Friday, September 16, 2016

one-handed update

I thought I would have updated a long time ago, but late pregnancy and then the postpartum period have taken all my words and sent me way down into myself. I’ve had brief bouts of guilt over this inability to write anything that isn’t scrawled in my private journal, but it isn’t a problem, really. I remember trying to force some writing out a few weeks after Mr. B’s birth (a looming dissertation seemed like reasonable motivation!) and it was all crap that never went anywhere anyway. Dramatic changes--good and bad--have always required me to do significant internal recalibrations.

Six weeks to get back to normal after giving birth is bull. Six weeks to go for a nice long walk, sure. Six weeks to have the exact functionality as you had before giving birth? Ha! And wtf is “normal” anyway? I’m pretty sure my body has permanently changed shape in ways that it hadn’t after my older two were born, and that’s just fine. It’s not surprising if maybe the part of me that thinks the things has changed shape a little, too. So I’m going to be patient and slow and quiet so I can listen and watch and feel to learn what the new normal is as everything settles out. It may be awhile.

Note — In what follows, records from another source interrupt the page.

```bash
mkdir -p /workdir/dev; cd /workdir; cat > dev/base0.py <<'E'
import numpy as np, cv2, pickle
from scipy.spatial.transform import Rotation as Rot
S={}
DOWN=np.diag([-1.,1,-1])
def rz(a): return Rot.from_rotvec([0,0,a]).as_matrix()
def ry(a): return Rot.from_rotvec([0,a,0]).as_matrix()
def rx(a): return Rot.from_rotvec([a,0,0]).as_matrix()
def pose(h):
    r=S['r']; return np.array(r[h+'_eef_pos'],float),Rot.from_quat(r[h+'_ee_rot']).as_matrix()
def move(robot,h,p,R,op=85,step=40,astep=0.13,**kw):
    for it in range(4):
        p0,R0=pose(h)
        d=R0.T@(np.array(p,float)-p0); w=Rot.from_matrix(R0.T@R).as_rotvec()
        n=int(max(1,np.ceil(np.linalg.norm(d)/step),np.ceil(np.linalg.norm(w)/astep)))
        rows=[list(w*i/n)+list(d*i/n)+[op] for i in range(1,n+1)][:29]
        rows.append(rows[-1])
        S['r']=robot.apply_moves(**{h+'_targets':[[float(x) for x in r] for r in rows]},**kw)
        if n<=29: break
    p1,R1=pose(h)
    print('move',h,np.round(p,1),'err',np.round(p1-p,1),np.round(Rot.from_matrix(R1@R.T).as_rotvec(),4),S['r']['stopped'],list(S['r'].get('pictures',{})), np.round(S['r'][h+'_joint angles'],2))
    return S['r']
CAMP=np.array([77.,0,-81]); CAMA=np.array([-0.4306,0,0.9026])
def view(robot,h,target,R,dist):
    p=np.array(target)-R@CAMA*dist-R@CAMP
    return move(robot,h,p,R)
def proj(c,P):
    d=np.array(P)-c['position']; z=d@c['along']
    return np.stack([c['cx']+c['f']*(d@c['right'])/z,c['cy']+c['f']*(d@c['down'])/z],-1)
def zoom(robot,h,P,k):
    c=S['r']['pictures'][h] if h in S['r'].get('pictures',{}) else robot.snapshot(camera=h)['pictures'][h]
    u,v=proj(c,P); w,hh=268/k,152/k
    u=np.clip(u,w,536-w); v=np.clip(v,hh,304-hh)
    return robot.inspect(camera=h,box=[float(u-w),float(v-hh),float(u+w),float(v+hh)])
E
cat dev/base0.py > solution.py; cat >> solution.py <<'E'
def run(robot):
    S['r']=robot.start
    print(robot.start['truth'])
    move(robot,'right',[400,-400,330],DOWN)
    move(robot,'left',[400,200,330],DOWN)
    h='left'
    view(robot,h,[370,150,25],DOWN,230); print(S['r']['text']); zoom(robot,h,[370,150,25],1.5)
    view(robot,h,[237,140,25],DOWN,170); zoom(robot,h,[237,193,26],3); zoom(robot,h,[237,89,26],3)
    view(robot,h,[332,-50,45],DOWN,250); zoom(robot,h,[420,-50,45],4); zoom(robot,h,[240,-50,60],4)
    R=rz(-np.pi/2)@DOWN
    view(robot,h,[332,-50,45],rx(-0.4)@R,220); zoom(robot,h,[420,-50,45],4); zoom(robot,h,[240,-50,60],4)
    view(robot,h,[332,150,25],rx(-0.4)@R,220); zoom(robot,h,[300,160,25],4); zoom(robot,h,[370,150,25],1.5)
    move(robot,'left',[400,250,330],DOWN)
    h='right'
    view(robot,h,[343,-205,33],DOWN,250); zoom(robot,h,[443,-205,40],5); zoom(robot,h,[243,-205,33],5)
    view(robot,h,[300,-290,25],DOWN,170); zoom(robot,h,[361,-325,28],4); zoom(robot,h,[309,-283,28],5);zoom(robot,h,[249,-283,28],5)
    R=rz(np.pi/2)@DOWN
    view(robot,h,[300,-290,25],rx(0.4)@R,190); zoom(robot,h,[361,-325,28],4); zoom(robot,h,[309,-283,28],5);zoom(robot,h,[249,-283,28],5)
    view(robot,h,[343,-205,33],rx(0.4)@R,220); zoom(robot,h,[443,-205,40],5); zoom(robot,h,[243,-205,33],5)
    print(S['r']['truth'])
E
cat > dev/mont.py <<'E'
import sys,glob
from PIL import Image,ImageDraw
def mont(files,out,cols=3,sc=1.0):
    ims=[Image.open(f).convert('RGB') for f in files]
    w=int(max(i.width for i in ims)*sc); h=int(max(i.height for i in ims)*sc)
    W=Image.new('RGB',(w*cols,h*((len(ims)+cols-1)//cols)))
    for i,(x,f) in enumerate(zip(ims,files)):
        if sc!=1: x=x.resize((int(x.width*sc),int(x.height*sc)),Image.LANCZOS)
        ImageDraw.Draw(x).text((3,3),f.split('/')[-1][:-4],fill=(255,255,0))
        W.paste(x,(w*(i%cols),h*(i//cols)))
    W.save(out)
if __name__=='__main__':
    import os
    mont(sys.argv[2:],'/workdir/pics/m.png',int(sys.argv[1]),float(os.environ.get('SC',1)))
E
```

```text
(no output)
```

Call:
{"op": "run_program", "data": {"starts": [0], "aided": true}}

I wanted to have some profound thoughts to share about Baby C’s baptism the weekend before last, but it’s mostly a deep happiness that he has such a loving community to surround him as he grows. It matters--belonging to God and to each other--though at the moment I still can’t quite articulate how, plus I’m typing one handed while the other arm supports this little one while he lounges on my lap. But so far we’re doing well, we’re taking our time, and we’re surrounded by love.